Нет, можно было бы, естественно, прогуляться по проторенным местными аборигенами тропкам, которые разбегались по лесному массиву в различных направлениях… но эти вредные аборигены, как ни странно, не надоедали каждый день главному инженеру группировки, пытаясь всучить ему по всем правилам составленные формуляры минных полей и схемы взрывных заграждений, натыканных на этих самых тропках.

Потому что поголовное большинство тех товарищей, что под покровом темноты подвешивали на ветку дуба набитое подшипниками ржавое ведро со вставленной внутрь оборонительной гранатой и осторожно выводили на тропку привязанную к кольцу предохранительной чеки леску, понятия не имели, что такое формуляр или схема — в свое время им никто не удосужился объяснить такие мелочи.

Иначе говоря, я со своими одиннадцатью бойцами (девять моих плюс два сапера, отстегнутых с барского плеча генералом) мог гулять здесь приставными шажками полгода и более, пока не повезло бы наткнуться на этот самый склад, существование которого, кстати, было доказано нашими аналитиками теоретически — сведения, подтверждающие его наличие, увы, напрочь отсутствовали.

Другой аспект невозможности данного состоял в особенностях района поиска — Гирлихаш и Халаши, увы, являлись договорными селами. Накануне командование группировки встречалось с представителями администрации и совета старейшин каждого села. Просили не валять дурака и выдать склад — во избежание тотальной «зачистки» и сопутствующих этому нехорошему мероприятию эксцессов. Представители администрации сделали круглые глаза — какой склад, ребята, вы что?! Если бы знали, давно бы уже взорвали сами к чертовой матери — мало нам мин, понатыканных в лесу! Да вы… Да мы… И в таком духе добрых сорок минут, с мастерскими модуляциями и слезами на глазах.

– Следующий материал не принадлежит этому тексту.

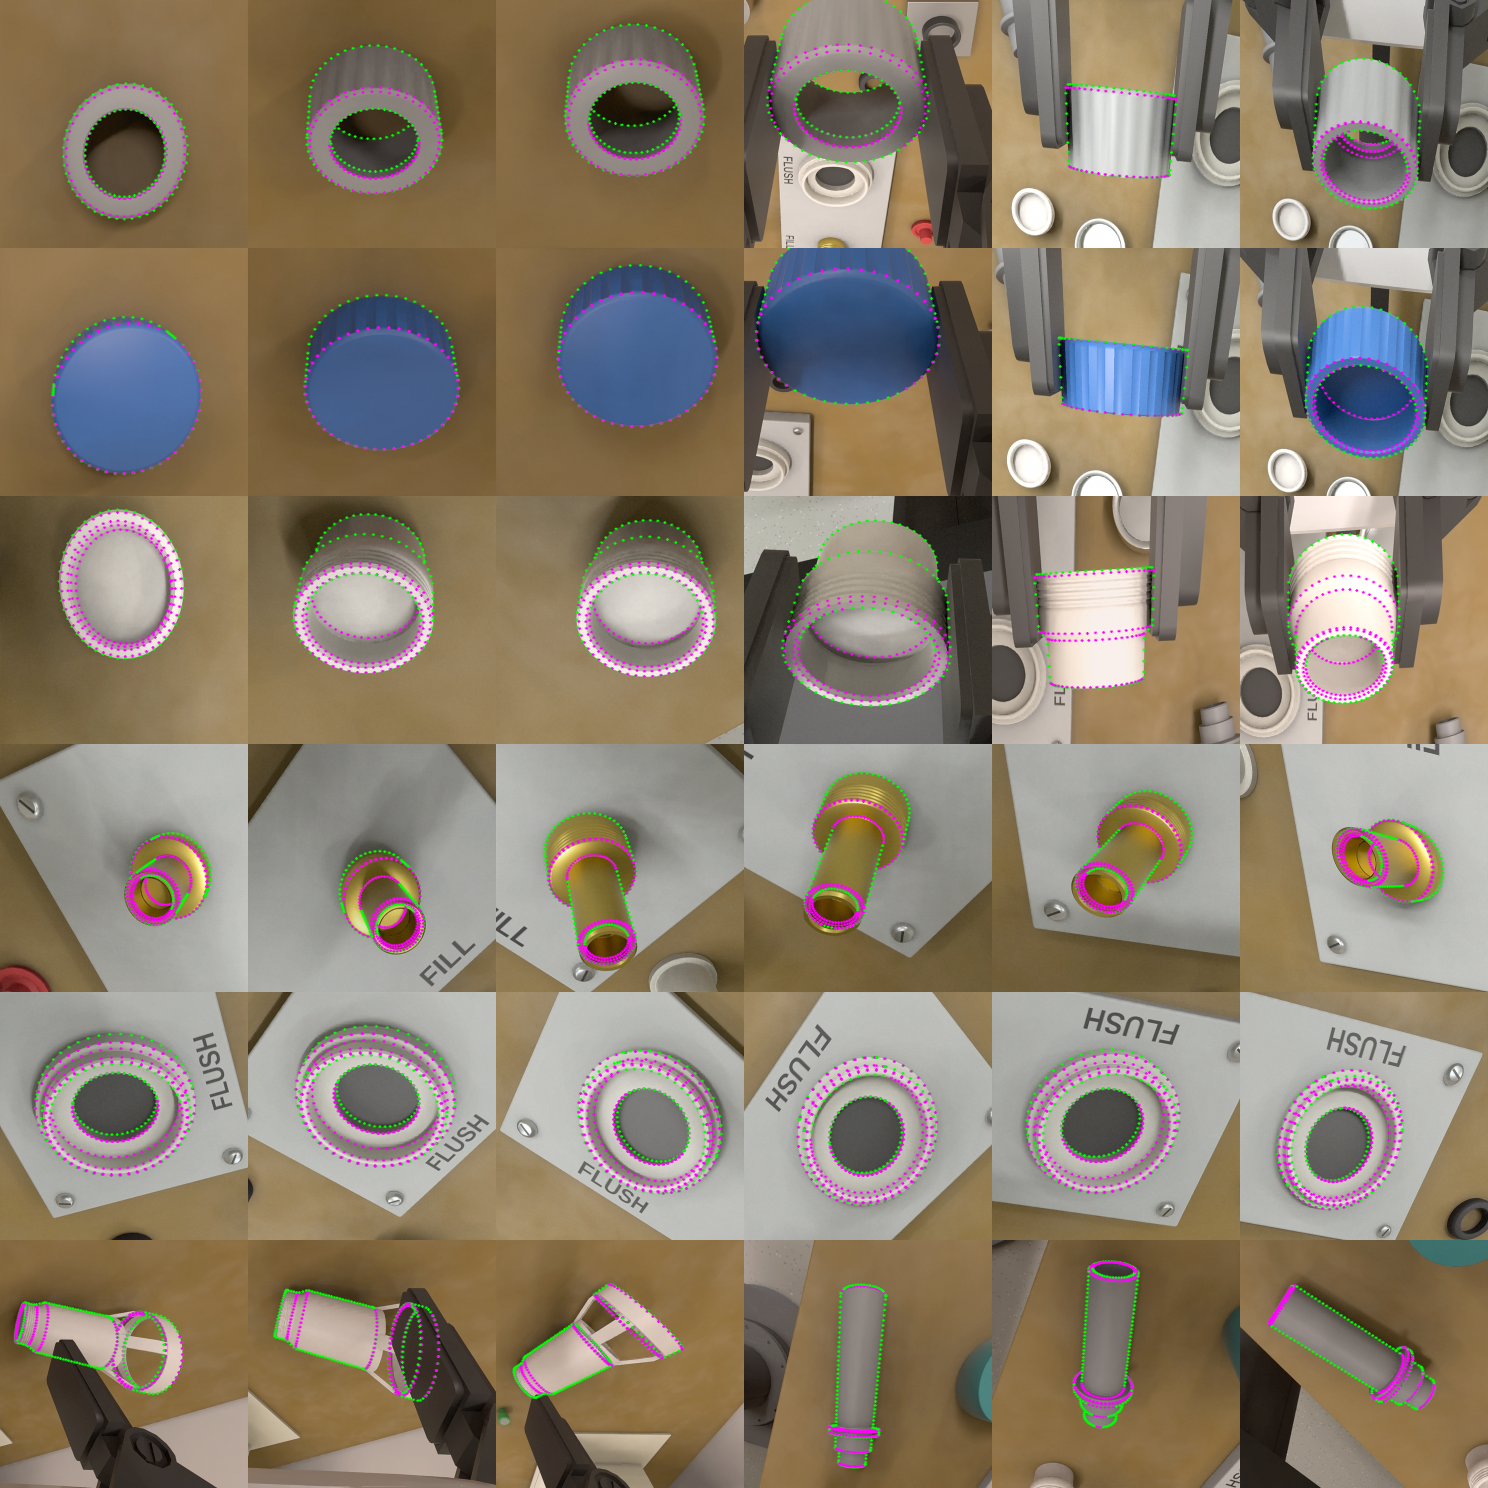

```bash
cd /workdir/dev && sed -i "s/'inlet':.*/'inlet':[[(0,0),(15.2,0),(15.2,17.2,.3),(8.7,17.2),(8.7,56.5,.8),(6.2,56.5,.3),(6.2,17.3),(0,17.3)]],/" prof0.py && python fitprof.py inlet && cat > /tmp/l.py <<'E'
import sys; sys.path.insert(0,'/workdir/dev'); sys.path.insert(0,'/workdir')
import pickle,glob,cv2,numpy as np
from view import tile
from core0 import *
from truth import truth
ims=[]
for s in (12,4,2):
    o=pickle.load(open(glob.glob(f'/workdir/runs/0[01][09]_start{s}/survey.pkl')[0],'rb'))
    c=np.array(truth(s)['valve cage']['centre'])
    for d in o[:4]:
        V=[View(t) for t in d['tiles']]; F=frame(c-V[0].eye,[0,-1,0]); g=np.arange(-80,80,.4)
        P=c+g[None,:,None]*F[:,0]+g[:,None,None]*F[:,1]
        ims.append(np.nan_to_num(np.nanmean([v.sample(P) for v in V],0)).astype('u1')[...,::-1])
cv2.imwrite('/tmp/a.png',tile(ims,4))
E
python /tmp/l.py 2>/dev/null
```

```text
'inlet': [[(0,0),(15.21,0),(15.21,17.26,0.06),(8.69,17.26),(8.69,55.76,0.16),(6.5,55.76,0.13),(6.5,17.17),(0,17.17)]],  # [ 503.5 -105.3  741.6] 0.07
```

Наши попробовали зайти с другого боку: понятно, если бы знали… А может, вы ничего не знаете, а между тем какие-нибудь вредные «духи» из соседнего района балуются? Гадят, мол, у вас под носом, завидуют, сволочи недоразвитые, нашему договорному житию?

«Да вы что, хлопцы! — оскорбленно взвились представители. — Без нашего волеизъявления ни один лист в этом лесу не упадет! Мы тут за все в ответе! А вы говорите…»

В общем, отперлись от всего наотрез — нет, и все тут. Седобородые старейшины в папахах, присутствовавшие на переговорах, подтвердили слова представителей и поклялись Аллахом, что никакого склада в лесу между Гирлихашем и Халашами нет…

Я тоже был на этих переговорах — затесался в отделение охраны командования группировки. За время функционирования в режиме «война» я хорошо освоил некоторые прикладные аспекты психологии и надеялся, что, наблюдая со стороны за поведением чеченских представителей, сумею определить: тянем мы пустышку или напали на верный след.

И получилось.

Несмотря на многие отрицательные качества, присущие практически каждому жителю Ичкерии, большинство чеченцев, особенно из старшего поколения, практически не умеют врать — гордость не позволяет. Нет, представители среднего поколения изощрялись вполне искренне — искрометно заливались соловьем, вешая нам на уши продукцию итальянского производства и не заботясь о том, как это выглядит со стороны.

Эта новая поросль деловых ичкерцев, как мне представляется, ради личной выгоды готова мать родную продать и наплевать на все устои шариата. Особенно старался глава администрации Гирлихаша, которого звали Муратом. Этот скользкий тип мне сразу не понравился — чисто интуитивно, хотя внешне он был вполне симпатичен: волевое лицо, широкие плечи, приятный голос — все тот же бархатный баритон, черт бы его побрал… Мне вообще мало кто понравился на этом сборище, кроме, пожалуй, командира отряда самообороны Гирлихаша, который во всем слушался главу администрации села и слова не проронил за все время переговоров.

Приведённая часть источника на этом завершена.